A groundbreaking new cosmic lensing test has reignited the Hubble tension, suggesting the possibility of new physics. For over a decade, cosmology has grappled with a perplexing contradiction: two widely accepted methods for measuring the universe's expansion yield conflicting results.
One approach, utilizing nearby stars and supernovae, estimates an expansion rate of approximately 73 km/s/Mpc. In contrast, the other method, based on the cosmic microwave background (CMB), suggests a slower expansion of around 67 km/s/Mpc. This discrepancy, known as the Hubble tension, has become a significant challenge in modern physics.
To address this issue, a team of astronomers has taken an innovative approach by employing time-delay cosmography, a method that measures tiny time delays in the light paths of gravitationally lensed quasars. Their findings suggest that the Hubble tension may not be a mere measurement error but a reflection of real physics that current theories cannot fully explain.
The study's authors emphasize the importance of this discovery, stating that it could indicate a new era in cosmology, potentially revealing new physics.

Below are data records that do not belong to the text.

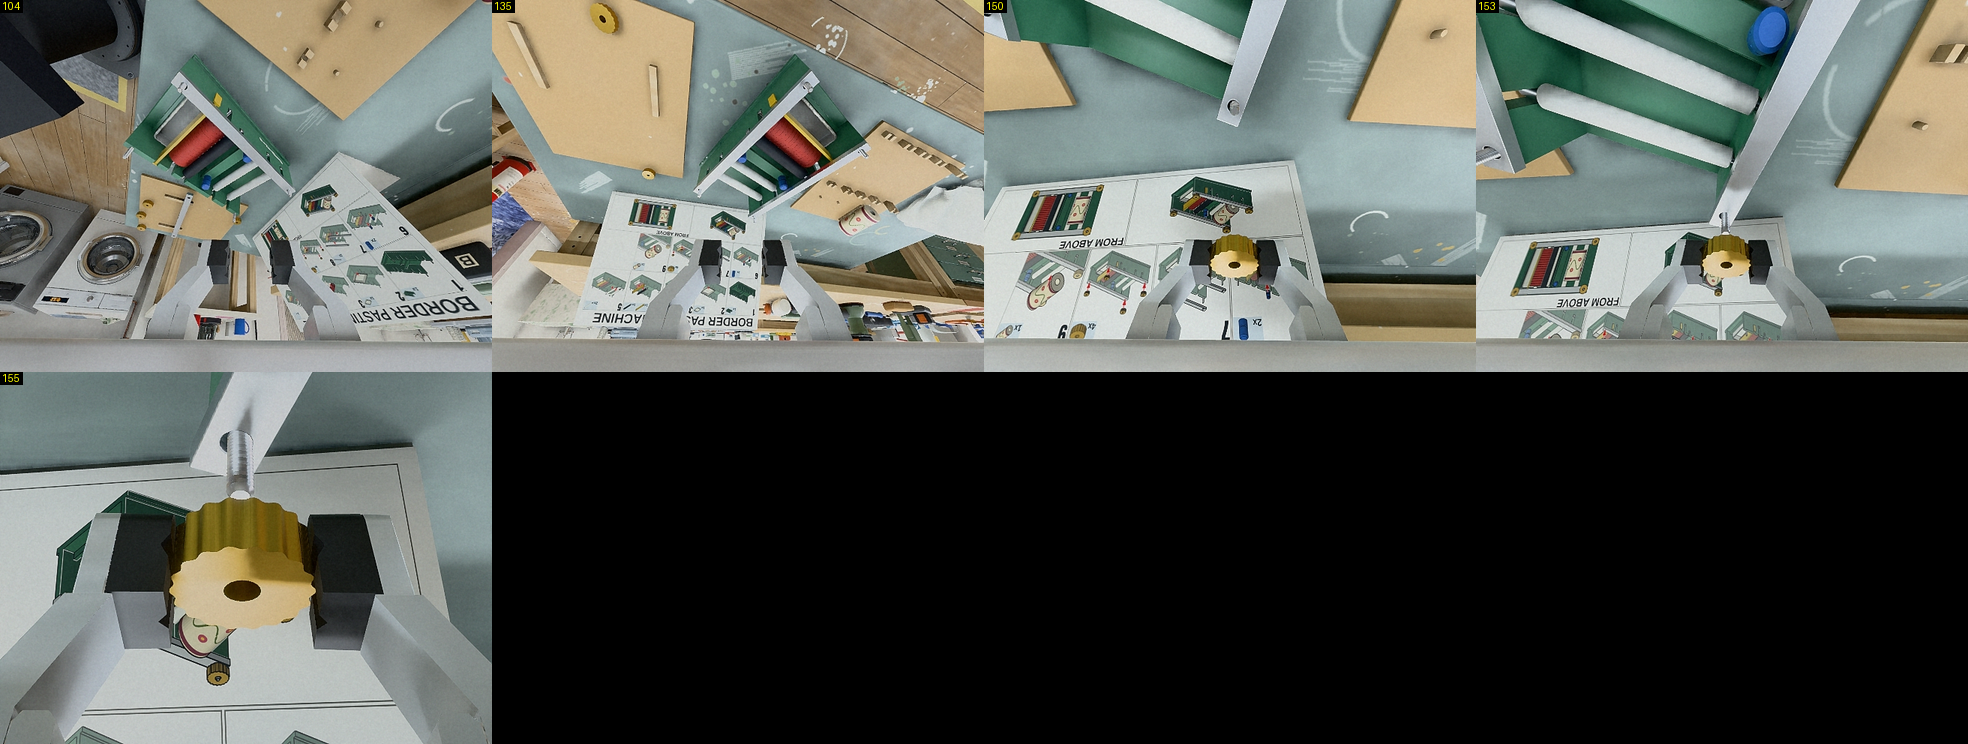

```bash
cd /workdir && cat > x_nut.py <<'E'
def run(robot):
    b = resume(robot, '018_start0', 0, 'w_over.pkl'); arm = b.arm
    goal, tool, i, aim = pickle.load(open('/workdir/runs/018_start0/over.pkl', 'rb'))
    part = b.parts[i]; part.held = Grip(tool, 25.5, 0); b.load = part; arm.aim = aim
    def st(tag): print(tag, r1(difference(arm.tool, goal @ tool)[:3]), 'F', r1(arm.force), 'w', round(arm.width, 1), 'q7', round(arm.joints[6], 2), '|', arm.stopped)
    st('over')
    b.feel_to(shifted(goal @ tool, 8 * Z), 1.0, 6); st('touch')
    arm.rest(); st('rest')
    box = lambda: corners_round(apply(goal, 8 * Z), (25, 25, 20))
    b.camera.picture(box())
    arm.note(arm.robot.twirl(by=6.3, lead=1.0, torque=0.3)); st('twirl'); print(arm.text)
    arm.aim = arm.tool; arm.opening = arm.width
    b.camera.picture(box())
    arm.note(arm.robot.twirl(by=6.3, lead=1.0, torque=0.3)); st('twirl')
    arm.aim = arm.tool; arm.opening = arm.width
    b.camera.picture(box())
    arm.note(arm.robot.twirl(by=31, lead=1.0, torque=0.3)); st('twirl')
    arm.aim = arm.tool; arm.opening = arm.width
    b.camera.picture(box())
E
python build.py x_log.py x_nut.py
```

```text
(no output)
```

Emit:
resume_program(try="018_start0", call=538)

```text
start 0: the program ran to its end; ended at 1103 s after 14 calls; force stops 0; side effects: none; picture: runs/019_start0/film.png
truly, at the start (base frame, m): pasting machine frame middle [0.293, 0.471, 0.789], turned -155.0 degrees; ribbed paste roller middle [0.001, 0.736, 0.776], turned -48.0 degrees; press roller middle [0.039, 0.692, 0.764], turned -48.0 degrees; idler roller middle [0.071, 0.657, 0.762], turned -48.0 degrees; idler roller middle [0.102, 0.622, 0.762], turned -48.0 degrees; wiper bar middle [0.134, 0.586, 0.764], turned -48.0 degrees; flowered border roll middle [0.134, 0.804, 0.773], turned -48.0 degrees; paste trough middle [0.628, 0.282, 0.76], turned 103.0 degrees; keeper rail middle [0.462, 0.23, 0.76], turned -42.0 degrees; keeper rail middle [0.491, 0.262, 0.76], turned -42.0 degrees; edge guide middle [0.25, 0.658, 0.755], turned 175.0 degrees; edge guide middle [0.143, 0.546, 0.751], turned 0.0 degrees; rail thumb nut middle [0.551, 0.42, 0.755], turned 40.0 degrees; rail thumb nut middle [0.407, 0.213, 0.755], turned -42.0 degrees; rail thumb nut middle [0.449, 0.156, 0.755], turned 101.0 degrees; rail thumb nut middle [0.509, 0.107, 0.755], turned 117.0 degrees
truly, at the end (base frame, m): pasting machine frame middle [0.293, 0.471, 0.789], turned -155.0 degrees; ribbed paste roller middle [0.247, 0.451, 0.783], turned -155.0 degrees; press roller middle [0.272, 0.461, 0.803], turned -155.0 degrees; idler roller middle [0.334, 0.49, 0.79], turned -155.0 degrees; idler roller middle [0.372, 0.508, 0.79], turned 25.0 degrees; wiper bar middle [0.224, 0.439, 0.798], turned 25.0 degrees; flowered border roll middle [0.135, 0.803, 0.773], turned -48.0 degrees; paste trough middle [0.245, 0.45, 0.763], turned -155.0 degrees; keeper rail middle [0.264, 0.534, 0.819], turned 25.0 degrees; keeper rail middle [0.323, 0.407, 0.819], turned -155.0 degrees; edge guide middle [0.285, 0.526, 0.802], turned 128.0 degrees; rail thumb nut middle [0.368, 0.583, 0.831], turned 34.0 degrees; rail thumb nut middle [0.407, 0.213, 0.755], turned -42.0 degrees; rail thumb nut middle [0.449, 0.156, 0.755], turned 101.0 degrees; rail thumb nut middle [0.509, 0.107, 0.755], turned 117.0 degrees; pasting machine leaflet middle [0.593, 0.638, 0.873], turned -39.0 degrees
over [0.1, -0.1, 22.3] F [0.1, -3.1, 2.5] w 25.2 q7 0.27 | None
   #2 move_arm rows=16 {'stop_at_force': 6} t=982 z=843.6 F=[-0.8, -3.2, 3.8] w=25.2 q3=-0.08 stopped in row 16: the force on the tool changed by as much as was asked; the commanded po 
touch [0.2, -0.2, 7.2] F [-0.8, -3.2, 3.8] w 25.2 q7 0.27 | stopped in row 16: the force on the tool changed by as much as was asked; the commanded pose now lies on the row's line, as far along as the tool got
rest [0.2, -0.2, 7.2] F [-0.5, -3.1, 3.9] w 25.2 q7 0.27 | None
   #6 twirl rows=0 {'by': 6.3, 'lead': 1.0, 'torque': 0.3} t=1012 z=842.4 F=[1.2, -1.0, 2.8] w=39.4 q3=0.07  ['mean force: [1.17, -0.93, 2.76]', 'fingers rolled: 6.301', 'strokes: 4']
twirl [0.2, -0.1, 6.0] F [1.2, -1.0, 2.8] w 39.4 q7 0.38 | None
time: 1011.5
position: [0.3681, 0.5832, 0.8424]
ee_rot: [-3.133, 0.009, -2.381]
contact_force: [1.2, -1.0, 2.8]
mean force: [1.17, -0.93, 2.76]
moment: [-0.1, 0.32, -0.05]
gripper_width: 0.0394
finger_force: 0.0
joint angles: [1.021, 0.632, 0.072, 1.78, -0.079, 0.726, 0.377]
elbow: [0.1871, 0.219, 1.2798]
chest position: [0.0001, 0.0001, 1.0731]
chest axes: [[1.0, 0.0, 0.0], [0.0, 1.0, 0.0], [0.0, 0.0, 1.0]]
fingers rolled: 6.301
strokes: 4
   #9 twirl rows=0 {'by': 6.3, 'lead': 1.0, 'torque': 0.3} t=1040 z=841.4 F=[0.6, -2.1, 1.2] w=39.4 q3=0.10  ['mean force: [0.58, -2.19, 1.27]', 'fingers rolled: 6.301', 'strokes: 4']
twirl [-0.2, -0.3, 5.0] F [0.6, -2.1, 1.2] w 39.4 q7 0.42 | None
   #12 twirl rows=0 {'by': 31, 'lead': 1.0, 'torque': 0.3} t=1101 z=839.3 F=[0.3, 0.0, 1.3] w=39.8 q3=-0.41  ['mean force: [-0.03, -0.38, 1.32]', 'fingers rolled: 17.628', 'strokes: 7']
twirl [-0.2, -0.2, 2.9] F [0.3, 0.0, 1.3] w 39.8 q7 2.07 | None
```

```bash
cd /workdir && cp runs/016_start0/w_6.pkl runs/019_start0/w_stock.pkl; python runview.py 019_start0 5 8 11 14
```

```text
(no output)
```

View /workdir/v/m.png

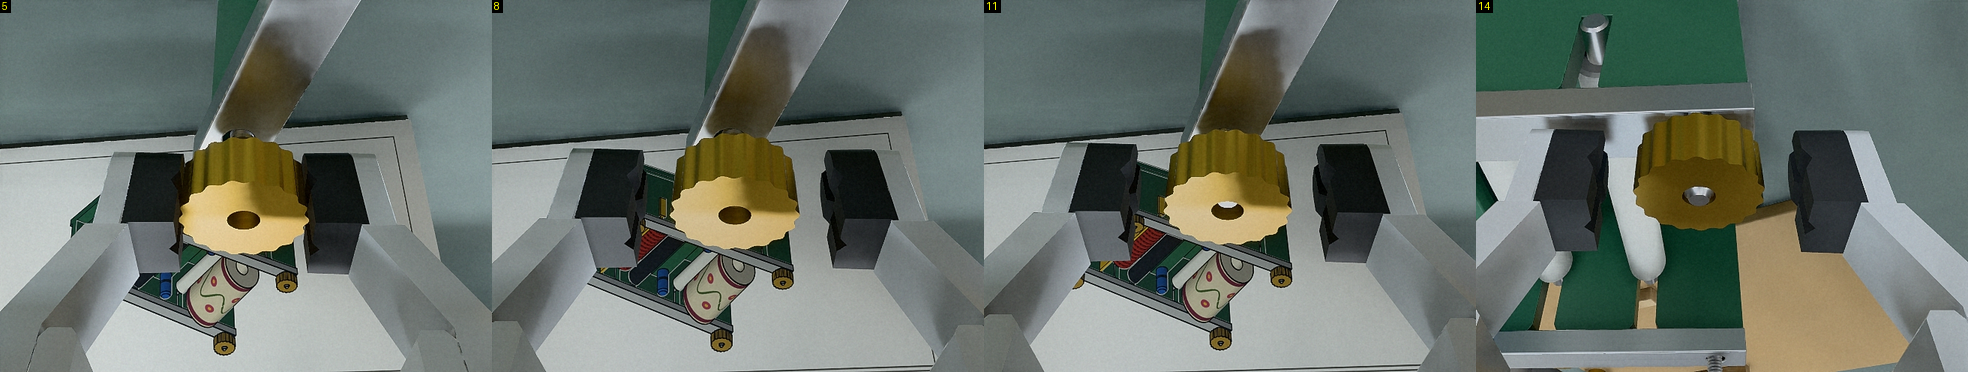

By bypassing the traditional distance ladder method, which can accumulate small uncertainties, the team achieved a measurement of the Hubble constant with approximately 4.5% precision.
This precision supports the higher expansion rate observed in local-universe studies, implying that the Hubble tension might be a genuine phenomenon rather than a measurement glitch. However, the researchers acknowledge that uncertainties persist, particularly regarding the distribution of mass within lensing galaxies. They stress the need for a larger sample size and more precise measurements to definitively confirm the presence of new physics.
Despite the challenges, the astronomers remain optimistic about the future of this research. With the aid of advanced telescopes, they aim to expand their sample size, refine their images, and eliminate any remaining sources of error. This comprehensive approach will enable them to more accurately determine the Hubble constant and ultimately resolve the Hubble tension.